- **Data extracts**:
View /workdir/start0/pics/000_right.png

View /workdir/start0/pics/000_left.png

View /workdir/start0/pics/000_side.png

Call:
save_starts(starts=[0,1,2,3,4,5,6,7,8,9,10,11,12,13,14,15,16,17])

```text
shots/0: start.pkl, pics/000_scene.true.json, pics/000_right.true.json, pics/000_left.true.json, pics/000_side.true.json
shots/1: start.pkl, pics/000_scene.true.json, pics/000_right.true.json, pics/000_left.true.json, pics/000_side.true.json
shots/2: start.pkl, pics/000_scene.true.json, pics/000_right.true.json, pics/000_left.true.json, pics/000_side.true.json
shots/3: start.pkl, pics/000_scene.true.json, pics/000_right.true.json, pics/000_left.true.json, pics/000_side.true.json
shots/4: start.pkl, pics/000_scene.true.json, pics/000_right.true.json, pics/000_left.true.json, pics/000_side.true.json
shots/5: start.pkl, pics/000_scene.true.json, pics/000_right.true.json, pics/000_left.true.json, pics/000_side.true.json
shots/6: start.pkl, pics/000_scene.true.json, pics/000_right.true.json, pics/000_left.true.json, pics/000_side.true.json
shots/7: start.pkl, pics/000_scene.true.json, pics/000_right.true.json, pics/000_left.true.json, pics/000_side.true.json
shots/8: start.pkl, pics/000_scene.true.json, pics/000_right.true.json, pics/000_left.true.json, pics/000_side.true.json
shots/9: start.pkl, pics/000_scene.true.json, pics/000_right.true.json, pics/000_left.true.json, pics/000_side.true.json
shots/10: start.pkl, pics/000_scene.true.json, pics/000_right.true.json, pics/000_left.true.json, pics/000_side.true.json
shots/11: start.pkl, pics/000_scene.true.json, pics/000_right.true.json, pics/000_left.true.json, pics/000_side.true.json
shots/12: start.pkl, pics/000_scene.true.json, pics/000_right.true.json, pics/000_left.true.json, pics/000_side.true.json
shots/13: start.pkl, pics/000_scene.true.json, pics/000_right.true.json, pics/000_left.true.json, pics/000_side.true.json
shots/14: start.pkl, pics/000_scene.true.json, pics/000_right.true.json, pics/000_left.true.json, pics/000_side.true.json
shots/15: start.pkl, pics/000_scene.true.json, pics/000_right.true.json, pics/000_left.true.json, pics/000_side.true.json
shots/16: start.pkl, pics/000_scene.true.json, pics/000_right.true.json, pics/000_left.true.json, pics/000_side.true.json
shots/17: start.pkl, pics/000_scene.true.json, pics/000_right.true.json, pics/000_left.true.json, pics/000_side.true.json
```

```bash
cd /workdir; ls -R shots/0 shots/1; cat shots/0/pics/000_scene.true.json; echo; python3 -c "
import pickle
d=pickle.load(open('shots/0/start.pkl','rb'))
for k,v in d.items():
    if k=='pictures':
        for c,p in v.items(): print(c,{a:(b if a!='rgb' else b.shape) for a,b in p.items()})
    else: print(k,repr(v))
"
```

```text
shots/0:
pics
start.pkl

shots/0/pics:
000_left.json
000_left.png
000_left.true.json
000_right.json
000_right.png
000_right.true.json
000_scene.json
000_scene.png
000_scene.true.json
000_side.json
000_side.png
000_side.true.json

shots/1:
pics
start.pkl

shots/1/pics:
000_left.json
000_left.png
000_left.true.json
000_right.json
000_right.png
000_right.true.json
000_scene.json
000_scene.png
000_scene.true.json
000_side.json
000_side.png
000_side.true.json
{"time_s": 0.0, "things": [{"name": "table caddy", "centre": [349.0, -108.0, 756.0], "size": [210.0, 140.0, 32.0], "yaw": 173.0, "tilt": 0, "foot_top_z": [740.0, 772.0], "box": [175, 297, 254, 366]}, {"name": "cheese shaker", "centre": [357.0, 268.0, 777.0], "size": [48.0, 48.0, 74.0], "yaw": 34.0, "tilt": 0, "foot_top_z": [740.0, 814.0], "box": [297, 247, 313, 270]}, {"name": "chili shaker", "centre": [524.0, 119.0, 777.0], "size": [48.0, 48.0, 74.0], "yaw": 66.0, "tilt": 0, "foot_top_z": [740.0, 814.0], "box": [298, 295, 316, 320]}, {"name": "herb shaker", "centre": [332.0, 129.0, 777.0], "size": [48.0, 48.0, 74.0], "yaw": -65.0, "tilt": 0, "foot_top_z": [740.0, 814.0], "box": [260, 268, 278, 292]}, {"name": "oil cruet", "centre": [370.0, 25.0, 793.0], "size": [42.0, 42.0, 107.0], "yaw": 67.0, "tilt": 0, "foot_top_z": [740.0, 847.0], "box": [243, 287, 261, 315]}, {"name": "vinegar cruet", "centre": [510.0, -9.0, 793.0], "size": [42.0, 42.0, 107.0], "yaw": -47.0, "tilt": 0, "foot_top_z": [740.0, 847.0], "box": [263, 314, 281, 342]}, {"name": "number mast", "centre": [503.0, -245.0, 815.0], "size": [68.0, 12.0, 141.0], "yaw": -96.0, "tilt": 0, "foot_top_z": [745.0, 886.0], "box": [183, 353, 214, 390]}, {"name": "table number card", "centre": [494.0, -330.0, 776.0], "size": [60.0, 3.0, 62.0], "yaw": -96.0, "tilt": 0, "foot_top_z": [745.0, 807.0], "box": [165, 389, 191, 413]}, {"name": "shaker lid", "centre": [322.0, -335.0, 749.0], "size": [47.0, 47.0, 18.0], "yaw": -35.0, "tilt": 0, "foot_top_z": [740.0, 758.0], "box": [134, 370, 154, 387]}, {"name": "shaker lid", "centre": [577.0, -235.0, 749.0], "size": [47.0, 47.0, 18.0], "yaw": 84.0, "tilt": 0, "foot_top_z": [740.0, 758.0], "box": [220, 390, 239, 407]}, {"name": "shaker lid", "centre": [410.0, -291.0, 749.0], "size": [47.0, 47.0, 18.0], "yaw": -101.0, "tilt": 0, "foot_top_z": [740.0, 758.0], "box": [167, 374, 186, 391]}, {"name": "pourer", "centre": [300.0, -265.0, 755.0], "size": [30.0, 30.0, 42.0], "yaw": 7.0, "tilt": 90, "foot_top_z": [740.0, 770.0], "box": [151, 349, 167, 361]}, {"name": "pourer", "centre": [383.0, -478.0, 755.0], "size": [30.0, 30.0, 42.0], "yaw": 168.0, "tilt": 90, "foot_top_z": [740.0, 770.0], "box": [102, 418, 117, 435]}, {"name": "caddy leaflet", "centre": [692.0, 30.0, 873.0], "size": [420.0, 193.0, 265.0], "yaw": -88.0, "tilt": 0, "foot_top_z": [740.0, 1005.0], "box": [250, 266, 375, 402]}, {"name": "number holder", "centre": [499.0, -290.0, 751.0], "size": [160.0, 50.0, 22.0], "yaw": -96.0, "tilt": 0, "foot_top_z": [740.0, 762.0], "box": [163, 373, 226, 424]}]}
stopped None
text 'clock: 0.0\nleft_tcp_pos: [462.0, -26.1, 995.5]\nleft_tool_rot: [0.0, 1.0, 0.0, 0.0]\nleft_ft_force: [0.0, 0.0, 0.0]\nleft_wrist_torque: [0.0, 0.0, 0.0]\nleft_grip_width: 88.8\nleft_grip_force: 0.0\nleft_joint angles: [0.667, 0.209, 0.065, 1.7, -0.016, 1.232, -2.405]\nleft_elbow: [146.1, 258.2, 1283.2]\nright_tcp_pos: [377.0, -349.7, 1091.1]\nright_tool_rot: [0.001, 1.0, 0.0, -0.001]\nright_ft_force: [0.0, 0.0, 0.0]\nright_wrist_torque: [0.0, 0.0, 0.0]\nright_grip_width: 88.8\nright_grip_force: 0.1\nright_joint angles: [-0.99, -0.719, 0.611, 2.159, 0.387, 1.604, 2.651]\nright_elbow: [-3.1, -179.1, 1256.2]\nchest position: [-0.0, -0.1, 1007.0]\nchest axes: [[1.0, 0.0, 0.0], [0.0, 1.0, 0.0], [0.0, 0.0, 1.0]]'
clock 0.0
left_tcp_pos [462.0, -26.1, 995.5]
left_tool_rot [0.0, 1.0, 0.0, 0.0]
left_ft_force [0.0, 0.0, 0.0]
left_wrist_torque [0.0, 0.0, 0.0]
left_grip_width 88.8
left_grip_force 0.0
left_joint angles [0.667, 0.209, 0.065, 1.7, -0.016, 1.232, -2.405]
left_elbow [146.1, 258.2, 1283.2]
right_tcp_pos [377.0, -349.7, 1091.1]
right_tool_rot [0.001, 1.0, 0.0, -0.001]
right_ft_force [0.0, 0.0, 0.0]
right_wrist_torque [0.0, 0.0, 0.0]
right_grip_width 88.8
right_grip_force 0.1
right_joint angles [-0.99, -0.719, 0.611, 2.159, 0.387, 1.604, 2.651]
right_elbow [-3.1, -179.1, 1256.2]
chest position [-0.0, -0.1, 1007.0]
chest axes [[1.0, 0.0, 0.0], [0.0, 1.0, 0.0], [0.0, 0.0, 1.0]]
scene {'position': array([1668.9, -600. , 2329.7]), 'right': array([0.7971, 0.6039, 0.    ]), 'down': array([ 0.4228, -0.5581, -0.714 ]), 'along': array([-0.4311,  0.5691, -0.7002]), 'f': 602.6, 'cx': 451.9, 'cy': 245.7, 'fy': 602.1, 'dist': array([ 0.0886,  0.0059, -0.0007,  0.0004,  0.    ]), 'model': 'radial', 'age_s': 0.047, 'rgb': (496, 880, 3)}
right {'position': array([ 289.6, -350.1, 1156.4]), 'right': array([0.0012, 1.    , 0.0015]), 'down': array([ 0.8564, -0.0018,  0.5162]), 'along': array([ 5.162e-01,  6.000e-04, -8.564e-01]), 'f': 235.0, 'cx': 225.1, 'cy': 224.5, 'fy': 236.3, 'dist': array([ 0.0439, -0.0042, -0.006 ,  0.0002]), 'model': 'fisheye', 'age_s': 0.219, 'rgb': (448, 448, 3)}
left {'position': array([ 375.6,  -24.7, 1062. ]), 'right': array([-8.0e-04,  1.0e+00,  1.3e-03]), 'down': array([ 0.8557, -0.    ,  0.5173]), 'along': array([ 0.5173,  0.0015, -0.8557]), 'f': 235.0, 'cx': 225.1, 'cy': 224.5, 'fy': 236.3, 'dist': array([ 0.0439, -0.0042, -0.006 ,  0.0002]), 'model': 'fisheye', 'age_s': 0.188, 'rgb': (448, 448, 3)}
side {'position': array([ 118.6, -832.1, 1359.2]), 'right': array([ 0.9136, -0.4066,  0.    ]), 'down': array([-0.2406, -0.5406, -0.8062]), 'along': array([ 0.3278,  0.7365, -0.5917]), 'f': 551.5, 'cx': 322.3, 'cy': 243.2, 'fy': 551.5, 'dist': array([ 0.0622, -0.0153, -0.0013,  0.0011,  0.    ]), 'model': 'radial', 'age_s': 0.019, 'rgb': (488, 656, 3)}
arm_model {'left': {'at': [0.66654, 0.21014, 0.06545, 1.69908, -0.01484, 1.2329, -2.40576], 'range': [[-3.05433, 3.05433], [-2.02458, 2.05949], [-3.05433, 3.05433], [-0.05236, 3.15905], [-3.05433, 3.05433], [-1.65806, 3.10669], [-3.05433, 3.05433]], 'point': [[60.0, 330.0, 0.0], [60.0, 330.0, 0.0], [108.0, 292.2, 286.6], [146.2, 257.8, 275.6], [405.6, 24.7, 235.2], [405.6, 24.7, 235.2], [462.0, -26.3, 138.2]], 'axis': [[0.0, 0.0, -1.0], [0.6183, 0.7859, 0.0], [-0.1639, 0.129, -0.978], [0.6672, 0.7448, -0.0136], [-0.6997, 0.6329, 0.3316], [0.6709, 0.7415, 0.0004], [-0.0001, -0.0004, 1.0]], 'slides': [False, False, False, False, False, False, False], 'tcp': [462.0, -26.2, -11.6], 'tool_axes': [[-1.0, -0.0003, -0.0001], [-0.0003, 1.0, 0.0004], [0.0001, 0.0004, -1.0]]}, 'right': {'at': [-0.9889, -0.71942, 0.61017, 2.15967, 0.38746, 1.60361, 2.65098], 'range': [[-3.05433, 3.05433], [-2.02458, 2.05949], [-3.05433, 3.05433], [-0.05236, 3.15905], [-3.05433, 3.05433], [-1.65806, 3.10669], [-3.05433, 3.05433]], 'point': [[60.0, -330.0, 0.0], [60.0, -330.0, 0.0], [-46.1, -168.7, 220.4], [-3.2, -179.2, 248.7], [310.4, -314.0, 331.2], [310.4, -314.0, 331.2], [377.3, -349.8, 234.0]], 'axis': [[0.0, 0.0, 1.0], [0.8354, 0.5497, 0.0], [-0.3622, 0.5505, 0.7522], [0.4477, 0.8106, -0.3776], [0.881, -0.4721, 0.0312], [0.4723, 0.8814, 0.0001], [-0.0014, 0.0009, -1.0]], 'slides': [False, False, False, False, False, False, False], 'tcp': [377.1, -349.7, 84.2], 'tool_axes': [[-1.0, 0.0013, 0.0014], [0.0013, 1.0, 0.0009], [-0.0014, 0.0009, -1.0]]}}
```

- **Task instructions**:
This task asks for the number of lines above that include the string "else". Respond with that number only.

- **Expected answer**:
2